The UK is now the self-harm capital of Europe. Over the past
decade the number of British cases of self-harm has accelerated to
the point where one in 10 teenagers deliberately self-harms. More
than 24,000 young people are admitted to hospital each year after
harming themselves and the average age for a child to start
self-harming is 13. There are reports of seven-year-olds hurting
themselves deliberately.

Concern has been growing for some time, and last week the first
ever inquiry was launched into deliberate self-harm among 11-25
year olds. It will be jointly run by the Mental Health Foundation
and the Camelot Foundation.
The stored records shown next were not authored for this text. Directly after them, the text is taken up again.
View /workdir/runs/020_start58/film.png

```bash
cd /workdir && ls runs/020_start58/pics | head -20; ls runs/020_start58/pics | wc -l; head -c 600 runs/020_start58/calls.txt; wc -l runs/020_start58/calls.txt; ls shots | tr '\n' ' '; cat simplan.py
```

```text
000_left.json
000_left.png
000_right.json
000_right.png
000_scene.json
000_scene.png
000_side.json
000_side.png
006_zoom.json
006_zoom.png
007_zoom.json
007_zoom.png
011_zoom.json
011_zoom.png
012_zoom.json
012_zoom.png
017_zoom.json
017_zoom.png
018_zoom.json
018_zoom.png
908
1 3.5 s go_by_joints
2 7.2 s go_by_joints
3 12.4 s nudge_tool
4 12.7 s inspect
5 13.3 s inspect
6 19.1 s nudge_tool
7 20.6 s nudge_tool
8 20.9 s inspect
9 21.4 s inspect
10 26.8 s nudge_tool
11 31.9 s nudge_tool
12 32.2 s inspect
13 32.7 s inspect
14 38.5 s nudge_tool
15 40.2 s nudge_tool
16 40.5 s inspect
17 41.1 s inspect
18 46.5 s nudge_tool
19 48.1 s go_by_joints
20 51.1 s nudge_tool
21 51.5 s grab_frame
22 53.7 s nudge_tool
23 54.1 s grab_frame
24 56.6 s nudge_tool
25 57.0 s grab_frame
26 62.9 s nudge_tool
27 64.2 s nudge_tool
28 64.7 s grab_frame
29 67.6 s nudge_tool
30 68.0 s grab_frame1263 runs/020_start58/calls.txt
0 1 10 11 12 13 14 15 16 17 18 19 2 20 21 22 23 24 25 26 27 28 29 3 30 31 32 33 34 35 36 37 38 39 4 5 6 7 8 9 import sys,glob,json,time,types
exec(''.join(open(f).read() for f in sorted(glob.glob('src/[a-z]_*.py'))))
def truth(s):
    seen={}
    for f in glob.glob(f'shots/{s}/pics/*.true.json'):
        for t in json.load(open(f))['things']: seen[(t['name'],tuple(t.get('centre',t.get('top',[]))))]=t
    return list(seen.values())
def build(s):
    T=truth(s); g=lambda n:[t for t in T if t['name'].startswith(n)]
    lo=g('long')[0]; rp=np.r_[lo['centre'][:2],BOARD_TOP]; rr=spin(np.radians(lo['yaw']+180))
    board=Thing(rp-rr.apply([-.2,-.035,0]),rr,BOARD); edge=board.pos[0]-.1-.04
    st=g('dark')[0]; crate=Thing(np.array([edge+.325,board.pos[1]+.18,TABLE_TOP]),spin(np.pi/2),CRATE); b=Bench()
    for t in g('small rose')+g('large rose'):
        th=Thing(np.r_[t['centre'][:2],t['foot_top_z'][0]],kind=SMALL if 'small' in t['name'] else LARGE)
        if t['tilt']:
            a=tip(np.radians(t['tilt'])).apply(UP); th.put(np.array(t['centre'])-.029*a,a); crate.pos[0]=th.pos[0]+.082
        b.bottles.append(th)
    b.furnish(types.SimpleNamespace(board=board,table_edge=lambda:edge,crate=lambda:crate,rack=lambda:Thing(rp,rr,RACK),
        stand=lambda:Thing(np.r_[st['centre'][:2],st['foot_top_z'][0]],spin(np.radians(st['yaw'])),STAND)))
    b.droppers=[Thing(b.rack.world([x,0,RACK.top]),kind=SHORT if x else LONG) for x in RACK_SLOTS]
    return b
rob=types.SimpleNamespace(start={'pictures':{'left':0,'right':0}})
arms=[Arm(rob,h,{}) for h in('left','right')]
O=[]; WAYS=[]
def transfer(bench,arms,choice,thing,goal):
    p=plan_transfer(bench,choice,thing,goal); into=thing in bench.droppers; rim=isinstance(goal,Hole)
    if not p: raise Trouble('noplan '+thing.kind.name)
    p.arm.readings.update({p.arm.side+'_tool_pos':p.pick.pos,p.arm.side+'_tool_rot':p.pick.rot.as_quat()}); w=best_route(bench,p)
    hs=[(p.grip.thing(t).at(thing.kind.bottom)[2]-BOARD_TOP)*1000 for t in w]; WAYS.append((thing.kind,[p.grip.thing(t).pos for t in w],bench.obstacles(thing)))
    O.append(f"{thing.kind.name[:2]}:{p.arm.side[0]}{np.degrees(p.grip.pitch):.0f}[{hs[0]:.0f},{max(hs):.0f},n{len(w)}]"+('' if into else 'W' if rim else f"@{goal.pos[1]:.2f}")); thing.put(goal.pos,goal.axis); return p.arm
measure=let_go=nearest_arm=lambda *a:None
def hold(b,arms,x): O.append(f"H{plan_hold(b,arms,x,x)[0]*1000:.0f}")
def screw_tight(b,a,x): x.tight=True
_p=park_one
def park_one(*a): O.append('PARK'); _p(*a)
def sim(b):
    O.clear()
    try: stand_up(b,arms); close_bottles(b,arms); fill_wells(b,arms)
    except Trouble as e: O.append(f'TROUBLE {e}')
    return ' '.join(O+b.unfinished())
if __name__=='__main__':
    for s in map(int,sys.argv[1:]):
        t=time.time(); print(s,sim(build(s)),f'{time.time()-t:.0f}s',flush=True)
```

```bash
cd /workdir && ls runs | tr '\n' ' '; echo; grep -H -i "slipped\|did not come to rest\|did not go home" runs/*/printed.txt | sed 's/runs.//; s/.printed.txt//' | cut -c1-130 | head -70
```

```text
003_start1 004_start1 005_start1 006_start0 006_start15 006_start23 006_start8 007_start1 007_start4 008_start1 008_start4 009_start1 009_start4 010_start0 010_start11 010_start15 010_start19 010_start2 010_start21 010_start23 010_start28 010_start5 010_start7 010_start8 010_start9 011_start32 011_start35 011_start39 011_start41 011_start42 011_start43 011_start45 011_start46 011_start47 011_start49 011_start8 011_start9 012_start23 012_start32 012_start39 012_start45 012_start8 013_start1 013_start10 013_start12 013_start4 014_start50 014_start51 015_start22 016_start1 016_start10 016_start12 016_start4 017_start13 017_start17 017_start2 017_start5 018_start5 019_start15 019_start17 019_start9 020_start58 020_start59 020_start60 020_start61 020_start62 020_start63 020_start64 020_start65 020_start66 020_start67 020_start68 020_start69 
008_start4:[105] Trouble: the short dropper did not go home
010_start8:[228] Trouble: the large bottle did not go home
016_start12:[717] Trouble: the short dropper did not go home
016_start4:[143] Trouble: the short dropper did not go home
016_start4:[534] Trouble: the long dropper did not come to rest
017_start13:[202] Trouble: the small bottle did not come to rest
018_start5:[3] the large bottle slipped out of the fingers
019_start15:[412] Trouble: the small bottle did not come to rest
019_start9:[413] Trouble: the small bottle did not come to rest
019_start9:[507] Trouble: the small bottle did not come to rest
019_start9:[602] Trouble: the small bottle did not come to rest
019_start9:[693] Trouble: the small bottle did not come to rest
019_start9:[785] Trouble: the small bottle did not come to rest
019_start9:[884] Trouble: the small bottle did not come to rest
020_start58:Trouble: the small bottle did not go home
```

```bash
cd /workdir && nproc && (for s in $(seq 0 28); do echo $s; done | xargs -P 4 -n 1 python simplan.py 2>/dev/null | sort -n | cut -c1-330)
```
The 18-month inquiry is being chaired
by Catherine McLoughlin of the King’s Fund, and will report to
national and local government with recommendations for practice and
policy. “Young people are telling us something when they harm
themselves,” she says. “It’s our duty to listen.” There are 20
members on the inquiry panel, including representatives from
Barnardo’s and the National Children’s Bureau.

The inquiry will research the incidence, causes and treatment of
self-harm. It will receive evidence from people who self-harm, the
practitioners who work with them and academics.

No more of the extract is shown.